Temat: cardio tworzy skinny fata?

W jednym z watkow (https://vitalia.pl/forum22,987160,0_Jaka-to-aktywn... dziwczyny napomknely o tym, zeby lepiej nie robic cardio bo z czasem coraz trudniej spala sie tluszcz, ale co gorsze calkiem pali sie miesnie i wychodzi skinny fat. https://www.facebook.com/dontdocardio/ - na tej stronie pisza, ze cardio powinno sie robic do 60min tygodniowo. Ja co drugi dzien jezdze na rowerku albo cwicze na orbitreku po 45min. Poza tym joga, pilates, czasami basen. To oznacza, ze z fata ktorym teraz jestem moge co najwyzej stac sie skinny fatem? No wiec czy taka iloscia cardio popsuje sobie matabolizm? Jeszcze taki obrazek znalazlam:

A i jeszcze cos, jesli na rowerze albo orbitreku wybiore opcje interwalowa, to bedzie lepiej czy ostatecznie niewielka roznica?

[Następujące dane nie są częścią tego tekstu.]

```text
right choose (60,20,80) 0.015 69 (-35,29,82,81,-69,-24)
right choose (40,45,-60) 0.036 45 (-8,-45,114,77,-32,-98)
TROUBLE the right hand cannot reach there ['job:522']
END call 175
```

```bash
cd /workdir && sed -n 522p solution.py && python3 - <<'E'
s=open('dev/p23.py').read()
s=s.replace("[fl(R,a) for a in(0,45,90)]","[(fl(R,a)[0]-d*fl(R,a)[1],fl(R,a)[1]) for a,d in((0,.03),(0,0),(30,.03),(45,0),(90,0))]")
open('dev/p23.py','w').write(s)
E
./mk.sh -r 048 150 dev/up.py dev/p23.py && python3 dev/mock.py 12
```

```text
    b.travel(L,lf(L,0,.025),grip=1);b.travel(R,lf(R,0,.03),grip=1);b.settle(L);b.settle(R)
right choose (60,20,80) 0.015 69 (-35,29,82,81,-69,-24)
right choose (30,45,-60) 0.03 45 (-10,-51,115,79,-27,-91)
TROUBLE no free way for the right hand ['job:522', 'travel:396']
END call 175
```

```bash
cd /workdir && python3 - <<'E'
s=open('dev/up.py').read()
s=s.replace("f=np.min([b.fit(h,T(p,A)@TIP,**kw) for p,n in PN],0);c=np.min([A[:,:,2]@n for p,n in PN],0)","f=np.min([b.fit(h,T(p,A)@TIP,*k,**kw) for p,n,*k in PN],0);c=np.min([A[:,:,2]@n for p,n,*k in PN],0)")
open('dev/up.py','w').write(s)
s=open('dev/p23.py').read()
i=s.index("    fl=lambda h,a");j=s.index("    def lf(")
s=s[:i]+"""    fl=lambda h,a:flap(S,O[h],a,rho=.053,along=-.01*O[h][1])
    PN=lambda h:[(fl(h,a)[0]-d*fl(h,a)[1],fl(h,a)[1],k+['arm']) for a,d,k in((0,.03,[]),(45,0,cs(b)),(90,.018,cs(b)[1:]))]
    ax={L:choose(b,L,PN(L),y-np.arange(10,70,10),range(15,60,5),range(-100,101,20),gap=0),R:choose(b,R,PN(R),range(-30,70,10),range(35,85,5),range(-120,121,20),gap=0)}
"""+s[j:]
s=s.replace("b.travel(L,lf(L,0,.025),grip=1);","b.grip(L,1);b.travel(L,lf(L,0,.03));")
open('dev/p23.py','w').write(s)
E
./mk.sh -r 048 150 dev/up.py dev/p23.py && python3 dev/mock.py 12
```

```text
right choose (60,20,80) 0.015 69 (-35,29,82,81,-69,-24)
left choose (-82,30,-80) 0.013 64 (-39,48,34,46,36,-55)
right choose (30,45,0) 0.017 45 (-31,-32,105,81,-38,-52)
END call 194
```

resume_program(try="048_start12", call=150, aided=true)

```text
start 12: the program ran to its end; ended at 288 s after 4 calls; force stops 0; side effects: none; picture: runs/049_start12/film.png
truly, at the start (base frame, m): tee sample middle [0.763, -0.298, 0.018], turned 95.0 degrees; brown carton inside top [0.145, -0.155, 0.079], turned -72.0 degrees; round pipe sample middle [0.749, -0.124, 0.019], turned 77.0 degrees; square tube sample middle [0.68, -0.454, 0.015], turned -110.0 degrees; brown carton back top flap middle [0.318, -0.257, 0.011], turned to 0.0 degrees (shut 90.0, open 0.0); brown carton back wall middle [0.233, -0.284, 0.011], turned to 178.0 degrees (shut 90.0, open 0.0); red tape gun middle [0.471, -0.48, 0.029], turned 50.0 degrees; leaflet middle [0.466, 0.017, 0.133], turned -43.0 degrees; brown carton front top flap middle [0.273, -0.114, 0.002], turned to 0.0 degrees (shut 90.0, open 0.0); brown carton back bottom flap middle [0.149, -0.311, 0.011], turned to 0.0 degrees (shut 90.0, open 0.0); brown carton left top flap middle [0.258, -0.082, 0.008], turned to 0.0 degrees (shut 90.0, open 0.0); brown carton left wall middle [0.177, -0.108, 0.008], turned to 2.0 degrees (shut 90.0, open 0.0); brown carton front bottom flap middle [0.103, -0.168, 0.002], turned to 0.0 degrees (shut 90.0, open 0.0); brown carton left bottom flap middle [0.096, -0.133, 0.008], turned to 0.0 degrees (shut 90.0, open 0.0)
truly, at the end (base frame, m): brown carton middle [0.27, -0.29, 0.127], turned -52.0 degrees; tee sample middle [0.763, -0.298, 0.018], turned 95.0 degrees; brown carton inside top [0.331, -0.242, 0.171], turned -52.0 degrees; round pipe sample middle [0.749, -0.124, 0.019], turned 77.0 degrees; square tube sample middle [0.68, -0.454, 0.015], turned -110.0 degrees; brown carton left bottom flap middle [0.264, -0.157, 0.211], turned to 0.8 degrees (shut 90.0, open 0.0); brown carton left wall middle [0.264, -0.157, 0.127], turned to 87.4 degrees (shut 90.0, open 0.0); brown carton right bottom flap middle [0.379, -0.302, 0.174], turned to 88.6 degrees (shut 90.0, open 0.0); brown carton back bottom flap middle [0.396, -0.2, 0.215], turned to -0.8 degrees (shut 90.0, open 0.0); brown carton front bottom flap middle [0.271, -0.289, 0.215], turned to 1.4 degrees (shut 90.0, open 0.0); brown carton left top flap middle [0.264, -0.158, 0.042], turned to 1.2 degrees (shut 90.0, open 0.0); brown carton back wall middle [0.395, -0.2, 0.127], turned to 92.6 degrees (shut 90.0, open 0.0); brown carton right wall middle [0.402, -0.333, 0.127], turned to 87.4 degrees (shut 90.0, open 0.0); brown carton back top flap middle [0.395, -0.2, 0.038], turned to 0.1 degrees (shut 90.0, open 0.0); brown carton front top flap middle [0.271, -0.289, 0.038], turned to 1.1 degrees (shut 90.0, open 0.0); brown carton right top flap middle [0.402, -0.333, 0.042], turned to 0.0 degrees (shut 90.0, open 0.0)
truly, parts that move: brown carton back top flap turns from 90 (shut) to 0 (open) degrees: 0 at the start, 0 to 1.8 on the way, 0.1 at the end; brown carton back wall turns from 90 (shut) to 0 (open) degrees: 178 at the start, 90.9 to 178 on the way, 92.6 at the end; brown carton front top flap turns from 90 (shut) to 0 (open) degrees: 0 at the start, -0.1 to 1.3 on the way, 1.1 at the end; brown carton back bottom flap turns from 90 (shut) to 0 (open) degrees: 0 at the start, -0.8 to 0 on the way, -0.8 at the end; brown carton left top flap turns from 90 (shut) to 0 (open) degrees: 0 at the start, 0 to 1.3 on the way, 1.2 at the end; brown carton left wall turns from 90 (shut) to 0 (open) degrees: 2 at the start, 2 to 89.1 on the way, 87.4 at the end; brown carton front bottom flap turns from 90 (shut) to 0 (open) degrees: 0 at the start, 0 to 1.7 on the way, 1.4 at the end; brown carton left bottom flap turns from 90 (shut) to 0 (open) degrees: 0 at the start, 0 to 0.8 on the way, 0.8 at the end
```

I jeszcze jeden obrazek z tej strony: nic nie robienie a jedynie trzymanie diety jako najlepsza metoda na utrate tkanki tluszczowej, na drugim miejscu trening silowy i ogolnie nie mam nic przeciwko niemu, ale najbardziej lubie rower.

Kardio = strata czasu? - Mit kalorii J. Bajor

"Wiemy już, że ograniczenie jedzenia jest nieefektywne. A gdybyśmy wykonywali więcej ćwiczeń aerobowych? Z perspektywy naszego organizmu między jednym a drugim nie ma właściwie różnicy. Zużywanie większej liczby kalorii daje takie same efekty, co przyjmowanie mniejszej.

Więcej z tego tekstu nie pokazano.